I was on a design project where the requirement was for the housing to deform and cause flooding before implosion. It turned out to be a very difficult to do reliably after crushing a half dozen prototypes. Seemed like a great idea at the time.
"If my grandmother had two wheels she'd be a bicycle ... so what? Things are the way they are, and it places where they are not that way things are different, that is the nature of things." (Thalassamania)
"If my grandmother had two wheels she'd be a bicycle ... so what? Things are the way they are, and it places where they are not that way things are different, that is the nature of things." (Thalassamania)
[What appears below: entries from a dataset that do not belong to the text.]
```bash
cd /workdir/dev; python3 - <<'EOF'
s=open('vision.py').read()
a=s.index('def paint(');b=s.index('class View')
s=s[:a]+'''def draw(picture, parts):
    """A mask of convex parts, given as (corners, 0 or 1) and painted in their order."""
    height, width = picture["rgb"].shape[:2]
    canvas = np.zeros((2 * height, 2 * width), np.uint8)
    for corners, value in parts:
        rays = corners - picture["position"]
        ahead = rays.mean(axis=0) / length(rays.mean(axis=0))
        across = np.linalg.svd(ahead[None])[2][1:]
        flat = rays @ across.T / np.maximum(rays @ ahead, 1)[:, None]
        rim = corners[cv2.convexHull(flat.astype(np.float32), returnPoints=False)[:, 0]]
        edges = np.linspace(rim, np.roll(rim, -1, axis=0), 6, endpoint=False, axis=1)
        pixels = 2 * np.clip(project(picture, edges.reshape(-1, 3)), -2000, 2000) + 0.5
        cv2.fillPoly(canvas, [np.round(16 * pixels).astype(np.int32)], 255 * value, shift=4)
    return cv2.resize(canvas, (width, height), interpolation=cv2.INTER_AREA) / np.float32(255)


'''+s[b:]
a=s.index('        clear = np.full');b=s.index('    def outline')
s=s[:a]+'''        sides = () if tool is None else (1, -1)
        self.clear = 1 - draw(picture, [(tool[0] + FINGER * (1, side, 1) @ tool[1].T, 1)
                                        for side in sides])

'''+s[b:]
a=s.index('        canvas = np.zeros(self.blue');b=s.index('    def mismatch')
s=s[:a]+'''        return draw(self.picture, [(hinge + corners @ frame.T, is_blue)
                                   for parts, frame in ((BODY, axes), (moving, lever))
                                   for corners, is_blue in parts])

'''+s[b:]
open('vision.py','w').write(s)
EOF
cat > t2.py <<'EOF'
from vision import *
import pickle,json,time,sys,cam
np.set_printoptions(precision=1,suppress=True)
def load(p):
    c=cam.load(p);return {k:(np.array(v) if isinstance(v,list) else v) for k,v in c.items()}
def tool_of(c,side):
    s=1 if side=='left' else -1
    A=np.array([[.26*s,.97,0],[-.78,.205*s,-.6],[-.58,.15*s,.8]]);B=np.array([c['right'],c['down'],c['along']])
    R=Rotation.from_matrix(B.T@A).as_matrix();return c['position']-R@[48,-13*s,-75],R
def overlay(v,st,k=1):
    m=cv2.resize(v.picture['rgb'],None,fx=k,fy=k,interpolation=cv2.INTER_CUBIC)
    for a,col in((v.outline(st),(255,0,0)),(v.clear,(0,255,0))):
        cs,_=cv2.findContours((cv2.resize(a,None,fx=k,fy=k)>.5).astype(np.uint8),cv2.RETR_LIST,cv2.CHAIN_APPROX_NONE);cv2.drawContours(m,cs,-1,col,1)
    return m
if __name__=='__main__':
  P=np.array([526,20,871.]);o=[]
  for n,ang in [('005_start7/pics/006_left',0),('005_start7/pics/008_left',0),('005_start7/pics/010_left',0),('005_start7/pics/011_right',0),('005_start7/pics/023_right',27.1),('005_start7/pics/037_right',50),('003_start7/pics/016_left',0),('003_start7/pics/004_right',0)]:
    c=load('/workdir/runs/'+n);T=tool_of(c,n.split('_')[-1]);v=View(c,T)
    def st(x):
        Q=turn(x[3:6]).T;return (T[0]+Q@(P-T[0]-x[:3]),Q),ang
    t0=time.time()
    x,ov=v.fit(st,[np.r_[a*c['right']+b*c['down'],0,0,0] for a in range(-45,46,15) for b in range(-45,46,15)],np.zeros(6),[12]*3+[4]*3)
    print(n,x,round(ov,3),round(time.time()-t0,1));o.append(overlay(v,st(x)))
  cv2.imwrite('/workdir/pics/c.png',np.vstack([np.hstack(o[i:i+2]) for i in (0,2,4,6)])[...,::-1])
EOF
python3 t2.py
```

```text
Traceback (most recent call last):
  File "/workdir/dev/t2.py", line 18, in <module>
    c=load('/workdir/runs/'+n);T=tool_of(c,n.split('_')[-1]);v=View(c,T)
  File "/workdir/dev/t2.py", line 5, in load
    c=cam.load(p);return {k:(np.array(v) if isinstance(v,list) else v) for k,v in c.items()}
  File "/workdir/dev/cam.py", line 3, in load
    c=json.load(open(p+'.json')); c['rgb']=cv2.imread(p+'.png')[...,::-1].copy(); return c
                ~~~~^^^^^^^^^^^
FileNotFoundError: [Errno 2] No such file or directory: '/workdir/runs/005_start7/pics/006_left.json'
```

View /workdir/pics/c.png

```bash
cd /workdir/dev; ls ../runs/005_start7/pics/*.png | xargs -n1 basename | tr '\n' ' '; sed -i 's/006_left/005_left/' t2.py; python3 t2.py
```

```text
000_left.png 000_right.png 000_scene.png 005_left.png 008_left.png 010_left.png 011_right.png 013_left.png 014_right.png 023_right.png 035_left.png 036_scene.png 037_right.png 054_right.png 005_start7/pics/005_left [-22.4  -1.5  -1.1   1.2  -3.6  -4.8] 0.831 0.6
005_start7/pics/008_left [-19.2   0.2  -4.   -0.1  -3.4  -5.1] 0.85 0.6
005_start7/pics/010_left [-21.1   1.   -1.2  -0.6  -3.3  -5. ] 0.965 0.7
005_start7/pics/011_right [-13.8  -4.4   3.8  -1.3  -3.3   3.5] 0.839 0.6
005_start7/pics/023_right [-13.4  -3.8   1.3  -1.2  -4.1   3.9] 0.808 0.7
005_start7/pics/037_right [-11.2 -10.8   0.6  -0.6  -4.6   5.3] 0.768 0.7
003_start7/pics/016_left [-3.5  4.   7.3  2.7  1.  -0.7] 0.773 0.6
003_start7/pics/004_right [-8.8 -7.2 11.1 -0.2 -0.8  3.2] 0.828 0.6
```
This explosion stuff (and other) was the genesis for the design of the tech scooter - Gavin, Fatman, Submerge etc. If you are going deep the Mako/Tekna scooters without a lot of mods just won't make it. Some historical info:
Since we've elected to keep our 3 makos we're upgrading all three with heavier nose plates.
I was impressed with the 3/4" thick acrylic nose plate sold by DPV repair and I've ordered a third to replace the deep rated nose plate we already had on one of our Makos as the DPV repair version is better.
Also, if you have them in wrecks or caves, or use them in FW with 21 Ah batteries, the neoprene sleeve is an almost have to have item. In an overhead it protects the rather fragile o-ring grooves between the nose cone, mid body and lower body of the scooter - which if damaged will cause flooding. And the sleeve adds enough extra buoyancy to get the scooter neutral in FW.